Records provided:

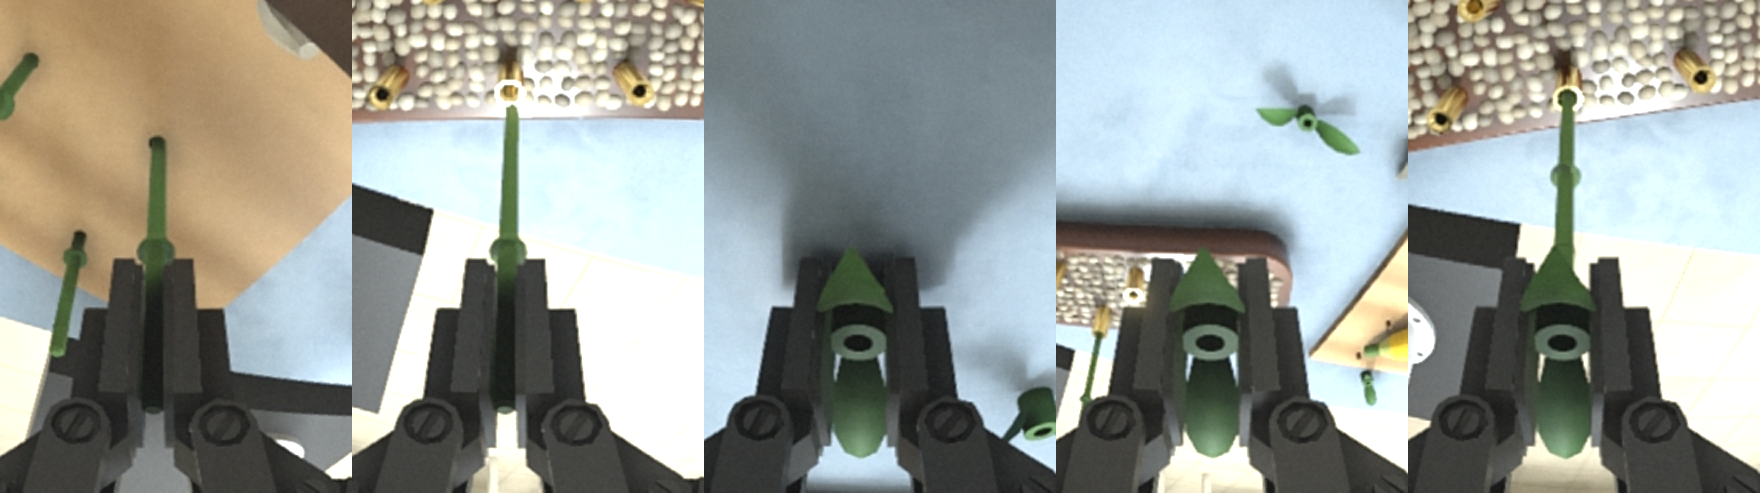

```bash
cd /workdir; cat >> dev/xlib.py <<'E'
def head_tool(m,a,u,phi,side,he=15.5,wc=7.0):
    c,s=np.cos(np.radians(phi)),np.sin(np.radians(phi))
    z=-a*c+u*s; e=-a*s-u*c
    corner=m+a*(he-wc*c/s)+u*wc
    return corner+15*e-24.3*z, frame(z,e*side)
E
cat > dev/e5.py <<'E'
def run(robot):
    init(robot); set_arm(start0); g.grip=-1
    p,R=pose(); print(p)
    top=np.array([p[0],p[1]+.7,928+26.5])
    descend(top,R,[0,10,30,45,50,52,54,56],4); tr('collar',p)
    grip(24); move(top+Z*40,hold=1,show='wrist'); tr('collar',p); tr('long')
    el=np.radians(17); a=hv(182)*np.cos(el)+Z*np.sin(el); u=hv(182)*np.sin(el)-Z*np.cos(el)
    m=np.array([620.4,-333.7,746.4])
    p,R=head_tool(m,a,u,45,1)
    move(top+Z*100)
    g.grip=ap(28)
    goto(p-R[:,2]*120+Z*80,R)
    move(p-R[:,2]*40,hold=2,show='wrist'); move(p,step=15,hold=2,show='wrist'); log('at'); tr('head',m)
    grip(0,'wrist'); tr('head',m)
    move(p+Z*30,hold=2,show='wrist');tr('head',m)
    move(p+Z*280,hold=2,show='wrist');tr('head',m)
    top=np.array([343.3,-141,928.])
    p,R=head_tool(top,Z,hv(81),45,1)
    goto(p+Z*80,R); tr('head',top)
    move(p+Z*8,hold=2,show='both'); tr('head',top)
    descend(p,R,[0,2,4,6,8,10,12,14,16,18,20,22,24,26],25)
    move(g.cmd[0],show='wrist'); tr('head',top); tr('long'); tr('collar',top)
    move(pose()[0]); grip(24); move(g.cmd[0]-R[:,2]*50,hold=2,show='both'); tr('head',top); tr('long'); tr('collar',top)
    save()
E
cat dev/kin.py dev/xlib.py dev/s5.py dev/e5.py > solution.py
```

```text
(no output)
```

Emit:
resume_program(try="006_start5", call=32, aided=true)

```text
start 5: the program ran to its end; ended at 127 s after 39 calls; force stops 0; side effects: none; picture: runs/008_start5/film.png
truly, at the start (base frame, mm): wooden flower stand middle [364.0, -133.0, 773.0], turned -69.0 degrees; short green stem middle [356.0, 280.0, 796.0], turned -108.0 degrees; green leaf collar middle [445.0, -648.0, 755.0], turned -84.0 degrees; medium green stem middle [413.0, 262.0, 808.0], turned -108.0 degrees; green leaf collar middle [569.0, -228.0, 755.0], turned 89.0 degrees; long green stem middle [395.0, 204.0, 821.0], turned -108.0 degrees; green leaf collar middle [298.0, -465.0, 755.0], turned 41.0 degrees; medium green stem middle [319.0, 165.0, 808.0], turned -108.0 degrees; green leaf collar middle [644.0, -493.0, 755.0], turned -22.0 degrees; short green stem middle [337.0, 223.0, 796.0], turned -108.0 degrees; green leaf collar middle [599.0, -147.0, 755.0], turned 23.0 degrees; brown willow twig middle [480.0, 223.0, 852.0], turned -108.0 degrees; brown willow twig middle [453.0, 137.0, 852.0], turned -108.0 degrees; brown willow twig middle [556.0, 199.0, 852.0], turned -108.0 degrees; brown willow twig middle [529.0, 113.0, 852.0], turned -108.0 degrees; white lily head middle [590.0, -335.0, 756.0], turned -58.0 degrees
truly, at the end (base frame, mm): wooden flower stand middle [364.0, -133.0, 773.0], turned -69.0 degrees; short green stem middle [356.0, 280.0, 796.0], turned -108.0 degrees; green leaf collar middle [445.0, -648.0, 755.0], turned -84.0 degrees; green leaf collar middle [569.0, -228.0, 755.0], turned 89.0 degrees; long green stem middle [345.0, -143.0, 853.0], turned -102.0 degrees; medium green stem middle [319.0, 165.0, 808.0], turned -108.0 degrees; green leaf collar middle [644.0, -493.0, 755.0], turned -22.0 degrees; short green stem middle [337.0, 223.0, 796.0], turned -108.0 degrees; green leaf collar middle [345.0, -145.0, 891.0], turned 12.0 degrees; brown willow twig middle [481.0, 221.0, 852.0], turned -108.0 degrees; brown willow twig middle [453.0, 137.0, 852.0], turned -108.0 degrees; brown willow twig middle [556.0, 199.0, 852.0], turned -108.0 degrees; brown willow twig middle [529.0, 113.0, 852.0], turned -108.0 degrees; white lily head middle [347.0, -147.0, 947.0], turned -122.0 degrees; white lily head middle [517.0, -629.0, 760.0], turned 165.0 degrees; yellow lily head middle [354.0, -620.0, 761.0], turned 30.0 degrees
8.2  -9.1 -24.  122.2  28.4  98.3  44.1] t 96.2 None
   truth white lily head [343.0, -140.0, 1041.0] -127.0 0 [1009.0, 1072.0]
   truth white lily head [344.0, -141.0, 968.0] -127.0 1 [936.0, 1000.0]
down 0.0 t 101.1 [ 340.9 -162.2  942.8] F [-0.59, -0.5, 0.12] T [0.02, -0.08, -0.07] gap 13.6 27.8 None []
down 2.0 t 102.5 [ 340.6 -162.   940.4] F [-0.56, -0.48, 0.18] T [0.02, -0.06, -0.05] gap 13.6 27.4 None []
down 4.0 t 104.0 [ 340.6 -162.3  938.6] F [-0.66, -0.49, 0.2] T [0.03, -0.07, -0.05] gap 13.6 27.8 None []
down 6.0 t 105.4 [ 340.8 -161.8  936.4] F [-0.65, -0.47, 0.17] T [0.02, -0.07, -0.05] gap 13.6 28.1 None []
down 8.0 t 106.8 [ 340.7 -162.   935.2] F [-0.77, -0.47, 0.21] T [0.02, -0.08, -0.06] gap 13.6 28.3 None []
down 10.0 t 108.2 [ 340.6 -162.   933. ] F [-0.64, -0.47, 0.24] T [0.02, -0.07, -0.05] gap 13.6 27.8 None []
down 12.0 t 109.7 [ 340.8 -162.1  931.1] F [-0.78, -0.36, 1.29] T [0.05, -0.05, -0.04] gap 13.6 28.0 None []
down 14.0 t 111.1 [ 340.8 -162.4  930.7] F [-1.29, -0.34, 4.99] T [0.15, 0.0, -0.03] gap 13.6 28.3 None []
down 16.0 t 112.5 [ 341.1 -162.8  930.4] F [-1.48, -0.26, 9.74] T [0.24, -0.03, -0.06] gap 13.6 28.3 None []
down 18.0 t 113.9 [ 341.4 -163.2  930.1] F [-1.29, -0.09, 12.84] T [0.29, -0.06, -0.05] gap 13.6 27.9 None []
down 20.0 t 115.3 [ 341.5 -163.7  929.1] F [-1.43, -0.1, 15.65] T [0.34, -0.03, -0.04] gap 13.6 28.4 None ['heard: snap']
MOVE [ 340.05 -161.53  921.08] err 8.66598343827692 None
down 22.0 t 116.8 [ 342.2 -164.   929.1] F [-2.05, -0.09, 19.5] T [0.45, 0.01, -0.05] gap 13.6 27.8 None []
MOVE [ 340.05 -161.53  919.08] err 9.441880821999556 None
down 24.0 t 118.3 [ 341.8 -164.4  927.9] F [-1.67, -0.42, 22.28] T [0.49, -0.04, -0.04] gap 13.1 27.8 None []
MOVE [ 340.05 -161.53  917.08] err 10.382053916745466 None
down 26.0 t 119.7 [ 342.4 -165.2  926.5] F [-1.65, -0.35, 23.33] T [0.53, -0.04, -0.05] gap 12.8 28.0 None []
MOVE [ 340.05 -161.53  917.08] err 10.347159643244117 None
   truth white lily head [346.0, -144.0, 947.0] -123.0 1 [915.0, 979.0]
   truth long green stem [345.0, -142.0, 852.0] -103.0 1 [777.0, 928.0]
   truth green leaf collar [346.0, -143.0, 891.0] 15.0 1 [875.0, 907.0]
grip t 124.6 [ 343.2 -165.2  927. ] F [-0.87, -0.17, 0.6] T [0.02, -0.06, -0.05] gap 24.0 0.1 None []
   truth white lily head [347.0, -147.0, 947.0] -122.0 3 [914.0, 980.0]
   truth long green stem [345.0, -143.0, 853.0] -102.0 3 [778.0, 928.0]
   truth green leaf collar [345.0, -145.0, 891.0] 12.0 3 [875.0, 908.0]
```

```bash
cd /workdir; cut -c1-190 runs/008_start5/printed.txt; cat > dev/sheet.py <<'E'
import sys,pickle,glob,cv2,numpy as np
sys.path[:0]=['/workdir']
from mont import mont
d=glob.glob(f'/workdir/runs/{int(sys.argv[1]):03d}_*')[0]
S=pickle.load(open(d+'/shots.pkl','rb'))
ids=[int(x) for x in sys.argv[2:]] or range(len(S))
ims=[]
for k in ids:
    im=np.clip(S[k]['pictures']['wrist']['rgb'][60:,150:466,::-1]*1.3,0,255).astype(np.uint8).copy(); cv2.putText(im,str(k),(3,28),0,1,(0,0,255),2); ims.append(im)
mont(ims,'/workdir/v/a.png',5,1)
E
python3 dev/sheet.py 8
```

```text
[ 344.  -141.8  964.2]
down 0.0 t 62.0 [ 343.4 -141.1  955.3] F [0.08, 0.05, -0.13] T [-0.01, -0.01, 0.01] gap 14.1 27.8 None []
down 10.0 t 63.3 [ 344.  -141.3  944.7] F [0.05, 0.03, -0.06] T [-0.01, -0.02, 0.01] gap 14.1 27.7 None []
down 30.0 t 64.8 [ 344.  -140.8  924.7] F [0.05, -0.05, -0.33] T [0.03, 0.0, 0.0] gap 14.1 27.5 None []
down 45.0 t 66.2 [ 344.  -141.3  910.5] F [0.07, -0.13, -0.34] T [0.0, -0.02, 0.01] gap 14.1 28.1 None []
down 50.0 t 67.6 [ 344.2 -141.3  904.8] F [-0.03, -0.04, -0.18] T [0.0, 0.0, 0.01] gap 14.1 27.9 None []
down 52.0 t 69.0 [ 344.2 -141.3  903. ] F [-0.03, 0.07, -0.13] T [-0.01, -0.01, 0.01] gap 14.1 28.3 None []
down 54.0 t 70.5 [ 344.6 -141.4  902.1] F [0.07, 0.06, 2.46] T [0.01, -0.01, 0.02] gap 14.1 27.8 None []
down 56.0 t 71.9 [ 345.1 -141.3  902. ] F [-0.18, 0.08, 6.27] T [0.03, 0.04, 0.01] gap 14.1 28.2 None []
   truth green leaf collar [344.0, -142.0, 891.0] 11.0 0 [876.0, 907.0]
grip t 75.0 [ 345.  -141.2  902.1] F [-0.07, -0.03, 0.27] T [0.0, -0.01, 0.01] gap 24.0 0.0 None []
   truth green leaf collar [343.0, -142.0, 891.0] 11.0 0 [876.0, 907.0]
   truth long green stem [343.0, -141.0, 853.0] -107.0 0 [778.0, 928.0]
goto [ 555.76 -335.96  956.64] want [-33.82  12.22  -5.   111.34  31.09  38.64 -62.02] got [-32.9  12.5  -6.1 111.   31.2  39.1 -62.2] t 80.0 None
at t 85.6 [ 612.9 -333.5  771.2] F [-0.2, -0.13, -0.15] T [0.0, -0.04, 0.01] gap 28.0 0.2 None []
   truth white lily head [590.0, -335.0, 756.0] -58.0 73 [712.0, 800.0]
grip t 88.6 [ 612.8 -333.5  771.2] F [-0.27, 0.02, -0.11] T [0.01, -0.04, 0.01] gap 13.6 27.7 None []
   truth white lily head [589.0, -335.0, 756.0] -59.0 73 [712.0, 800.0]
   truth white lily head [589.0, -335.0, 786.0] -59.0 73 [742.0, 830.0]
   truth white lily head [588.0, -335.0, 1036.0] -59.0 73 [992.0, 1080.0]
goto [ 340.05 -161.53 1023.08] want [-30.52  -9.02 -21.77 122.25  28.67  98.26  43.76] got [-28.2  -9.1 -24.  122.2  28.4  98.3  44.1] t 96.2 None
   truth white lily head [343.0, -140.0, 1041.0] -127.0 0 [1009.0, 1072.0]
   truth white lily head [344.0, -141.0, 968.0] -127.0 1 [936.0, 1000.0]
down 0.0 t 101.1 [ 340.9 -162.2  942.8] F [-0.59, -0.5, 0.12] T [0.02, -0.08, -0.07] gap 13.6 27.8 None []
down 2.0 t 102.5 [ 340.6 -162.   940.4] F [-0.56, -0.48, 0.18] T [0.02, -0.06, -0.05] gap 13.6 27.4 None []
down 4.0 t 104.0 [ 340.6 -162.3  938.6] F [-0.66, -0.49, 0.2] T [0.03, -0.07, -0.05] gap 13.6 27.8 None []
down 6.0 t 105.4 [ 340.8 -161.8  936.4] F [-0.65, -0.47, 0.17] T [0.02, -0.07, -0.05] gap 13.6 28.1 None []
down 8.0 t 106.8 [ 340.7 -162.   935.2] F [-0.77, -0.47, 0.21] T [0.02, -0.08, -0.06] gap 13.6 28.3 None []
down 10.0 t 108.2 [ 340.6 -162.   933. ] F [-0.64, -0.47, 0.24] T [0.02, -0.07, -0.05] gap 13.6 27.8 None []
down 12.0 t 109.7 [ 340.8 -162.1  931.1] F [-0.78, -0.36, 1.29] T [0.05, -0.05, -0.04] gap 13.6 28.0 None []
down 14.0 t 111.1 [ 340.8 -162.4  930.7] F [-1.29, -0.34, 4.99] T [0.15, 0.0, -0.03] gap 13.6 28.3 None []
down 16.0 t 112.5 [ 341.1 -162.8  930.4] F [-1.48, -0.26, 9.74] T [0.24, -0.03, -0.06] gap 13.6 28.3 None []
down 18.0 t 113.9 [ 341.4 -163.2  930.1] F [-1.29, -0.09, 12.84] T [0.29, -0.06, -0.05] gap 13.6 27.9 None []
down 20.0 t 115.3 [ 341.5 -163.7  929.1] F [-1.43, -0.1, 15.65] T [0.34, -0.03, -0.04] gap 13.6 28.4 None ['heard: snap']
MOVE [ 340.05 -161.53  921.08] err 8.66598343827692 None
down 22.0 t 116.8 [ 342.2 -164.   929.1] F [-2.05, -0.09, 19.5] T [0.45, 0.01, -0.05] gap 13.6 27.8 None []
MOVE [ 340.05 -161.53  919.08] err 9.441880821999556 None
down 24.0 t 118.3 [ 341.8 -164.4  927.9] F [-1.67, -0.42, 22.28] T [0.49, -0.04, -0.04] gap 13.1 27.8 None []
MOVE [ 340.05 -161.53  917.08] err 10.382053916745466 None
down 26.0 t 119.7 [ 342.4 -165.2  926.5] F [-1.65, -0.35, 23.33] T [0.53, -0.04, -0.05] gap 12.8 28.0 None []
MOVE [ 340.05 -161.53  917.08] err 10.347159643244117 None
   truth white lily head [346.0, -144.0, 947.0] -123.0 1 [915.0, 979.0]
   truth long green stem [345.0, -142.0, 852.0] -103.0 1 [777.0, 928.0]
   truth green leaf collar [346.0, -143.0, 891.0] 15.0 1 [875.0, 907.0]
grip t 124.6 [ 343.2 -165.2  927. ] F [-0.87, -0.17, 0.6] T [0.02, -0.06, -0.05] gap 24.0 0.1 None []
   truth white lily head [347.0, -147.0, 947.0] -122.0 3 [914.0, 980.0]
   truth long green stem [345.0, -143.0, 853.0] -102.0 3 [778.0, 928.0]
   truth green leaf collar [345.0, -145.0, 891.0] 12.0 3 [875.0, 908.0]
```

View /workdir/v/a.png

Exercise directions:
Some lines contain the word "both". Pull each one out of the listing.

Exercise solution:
    move(p+Z*8,hold=2,show='both'); tr('head',top)
    move(pose()[0]); grip(24); move(g.cmd[0]-R[:,2]*50,hold=2,show='both'); tr('head',top); tr('long'); tr('collar',top)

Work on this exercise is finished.